Some of the authors are overtly hostile to Big Ideas, grand narratives, and large-scale movements. One endorses a “militant or radical particularity, knowing a place in its fullness, with its contradictions, its conflicts, its questions, what it means to be a citizen in that place.” Several write strongly in favor of complexity, enduring relationships, listening, and questioning. The major authors whom they cite most frequently tend to be proponents of pragmatism, of learning from particular and personal experience, and of open-ended conversations: John Dewey, Miles Horton, Paolo Freire, Parker Palmer, C. Wright Mills. The one ideology that is discussed frequently is “neoliberalism”; but it emerges as a shadowy enemy without a specific parallel on the left.
I am sympathetic to these values and also happen to believe that none of the available ideological movements of the present moment is going anywhere. But I would note that the implicit strategy of community-based, open-ended, non-ideological, relational politics is very difficult. It is much easier to participate in politics if you can join a political movement that provides values, diagnoses, prescriptions, strategies, networks, inspirational stories, living leaders, candidates and party slates, regular news reports, organizational supports, cultural expressions (from songs to clothes), and potential career paths. If you have to make everything up by talking with diverse people in your own community, the cognitive and motivational demands are extreme.
When we compare today’s student activists to their forebears, it is important to recognize that their world has dramatically changed because ideological movements have collapsed.

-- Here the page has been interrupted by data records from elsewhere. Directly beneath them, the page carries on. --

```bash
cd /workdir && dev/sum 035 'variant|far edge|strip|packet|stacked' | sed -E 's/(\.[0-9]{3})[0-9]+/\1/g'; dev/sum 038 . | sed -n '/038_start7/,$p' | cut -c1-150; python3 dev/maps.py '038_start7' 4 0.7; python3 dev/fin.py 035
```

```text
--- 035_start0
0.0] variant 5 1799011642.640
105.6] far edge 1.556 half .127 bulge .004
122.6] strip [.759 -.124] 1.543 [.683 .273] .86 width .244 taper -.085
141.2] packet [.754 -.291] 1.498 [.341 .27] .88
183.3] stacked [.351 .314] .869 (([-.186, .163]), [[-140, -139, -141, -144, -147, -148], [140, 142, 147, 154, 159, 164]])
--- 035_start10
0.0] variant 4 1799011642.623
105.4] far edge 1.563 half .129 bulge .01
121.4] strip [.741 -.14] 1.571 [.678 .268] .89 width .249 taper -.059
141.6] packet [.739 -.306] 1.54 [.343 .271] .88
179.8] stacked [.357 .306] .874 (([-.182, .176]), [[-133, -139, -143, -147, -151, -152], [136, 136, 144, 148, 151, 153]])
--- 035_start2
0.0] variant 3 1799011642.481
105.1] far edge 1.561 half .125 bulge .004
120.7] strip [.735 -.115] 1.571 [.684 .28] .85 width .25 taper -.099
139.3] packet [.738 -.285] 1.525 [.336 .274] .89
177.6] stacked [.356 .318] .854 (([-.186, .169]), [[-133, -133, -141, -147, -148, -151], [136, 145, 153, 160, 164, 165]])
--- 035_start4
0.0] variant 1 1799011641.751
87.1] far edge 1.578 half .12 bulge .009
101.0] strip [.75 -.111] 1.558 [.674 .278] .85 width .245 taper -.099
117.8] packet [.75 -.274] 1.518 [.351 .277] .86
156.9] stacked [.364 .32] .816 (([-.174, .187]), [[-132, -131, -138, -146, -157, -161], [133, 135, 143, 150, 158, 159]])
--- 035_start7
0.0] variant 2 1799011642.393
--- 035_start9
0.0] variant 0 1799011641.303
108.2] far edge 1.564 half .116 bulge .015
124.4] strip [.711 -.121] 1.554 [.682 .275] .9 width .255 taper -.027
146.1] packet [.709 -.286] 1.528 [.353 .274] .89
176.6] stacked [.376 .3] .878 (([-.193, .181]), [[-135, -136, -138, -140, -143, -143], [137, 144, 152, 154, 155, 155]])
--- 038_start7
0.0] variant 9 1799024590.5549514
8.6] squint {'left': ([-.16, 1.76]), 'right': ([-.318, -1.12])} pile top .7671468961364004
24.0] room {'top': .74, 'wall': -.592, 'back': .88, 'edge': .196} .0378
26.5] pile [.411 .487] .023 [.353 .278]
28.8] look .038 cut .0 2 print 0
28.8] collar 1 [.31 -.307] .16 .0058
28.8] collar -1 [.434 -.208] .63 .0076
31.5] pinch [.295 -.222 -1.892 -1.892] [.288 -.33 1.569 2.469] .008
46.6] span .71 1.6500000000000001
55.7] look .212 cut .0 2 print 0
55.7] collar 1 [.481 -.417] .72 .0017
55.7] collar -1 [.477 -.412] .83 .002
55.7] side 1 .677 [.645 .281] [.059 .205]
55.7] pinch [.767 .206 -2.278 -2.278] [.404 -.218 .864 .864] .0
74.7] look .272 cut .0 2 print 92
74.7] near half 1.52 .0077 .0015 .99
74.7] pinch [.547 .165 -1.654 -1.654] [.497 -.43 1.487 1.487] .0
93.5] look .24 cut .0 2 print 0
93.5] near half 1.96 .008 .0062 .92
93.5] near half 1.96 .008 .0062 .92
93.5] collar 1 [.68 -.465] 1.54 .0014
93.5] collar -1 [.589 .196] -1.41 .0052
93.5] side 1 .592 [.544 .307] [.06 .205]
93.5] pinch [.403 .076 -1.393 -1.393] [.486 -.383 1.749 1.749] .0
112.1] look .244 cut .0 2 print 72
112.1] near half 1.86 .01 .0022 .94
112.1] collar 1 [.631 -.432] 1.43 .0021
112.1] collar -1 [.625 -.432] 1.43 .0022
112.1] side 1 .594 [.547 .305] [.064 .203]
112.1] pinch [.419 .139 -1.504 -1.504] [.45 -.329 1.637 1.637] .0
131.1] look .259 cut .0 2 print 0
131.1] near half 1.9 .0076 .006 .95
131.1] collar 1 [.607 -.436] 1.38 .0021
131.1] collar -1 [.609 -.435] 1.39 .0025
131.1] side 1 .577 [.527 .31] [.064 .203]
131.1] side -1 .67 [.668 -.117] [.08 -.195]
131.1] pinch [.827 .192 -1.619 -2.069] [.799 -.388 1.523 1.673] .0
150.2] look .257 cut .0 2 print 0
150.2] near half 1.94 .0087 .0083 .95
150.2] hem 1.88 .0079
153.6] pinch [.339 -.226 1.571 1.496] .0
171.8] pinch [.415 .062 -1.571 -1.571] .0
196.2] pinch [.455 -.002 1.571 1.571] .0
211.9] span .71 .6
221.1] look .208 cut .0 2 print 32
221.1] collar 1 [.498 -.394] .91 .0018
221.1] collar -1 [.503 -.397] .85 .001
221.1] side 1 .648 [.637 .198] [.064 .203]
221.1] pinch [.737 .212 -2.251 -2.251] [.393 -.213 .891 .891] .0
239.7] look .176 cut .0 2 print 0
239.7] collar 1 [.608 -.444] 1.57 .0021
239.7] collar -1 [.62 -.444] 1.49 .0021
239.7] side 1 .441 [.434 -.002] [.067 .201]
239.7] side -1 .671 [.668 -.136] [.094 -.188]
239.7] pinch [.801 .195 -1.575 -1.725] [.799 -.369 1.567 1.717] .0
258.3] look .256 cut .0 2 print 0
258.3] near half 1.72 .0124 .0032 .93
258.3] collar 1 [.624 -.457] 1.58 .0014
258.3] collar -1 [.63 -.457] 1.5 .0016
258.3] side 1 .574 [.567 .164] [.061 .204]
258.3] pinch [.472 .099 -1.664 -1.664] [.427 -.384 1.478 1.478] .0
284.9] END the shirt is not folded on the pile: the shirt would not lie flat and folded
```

Fifty years ago (early in the Kennedy administration):
- Some young activists associated themselves with Marxism, in one of its versions from revolutionary communism to Liberation Theology or European-style social democracy. Today, Marxism lives on college campuses only as scattered reading assignments.
- Other aligned with the liberalism of the New Deal and New Frontier. Liberal values have actually grown more popular among young Americans, but theirs is now basically a defensive or conservative posture, dedicated to protecting or possibly expanding the laws and institutions that were built between 1932 and 1968.
- Still others joined the Civil Rights Movement, then at its apogee and heading toward both triumph and disintegration.
- Rachel Carson’s Silent Spring was published in 1962, and some students were gravitating toward the nascent environmental movement, widely seen as in crisis in 2012.
- Just a year later, Betty Friedan published The Feminine Mystique, and by then some young people were beginning to create Second Wave Feminism. But in 2008, just 14% of Americans (of all ages) said that they considered themselves feminists. (PDF)
- Finally, a few activist students and faculty endorsed the libertarianism of Barry Goldwater and Milton Friedman. That movement remains vital today, but it draws only a small minority’s support.
Now we ask our young people to go into a community, listen, observe, and figure out for themselves what to do. We are asking a lot.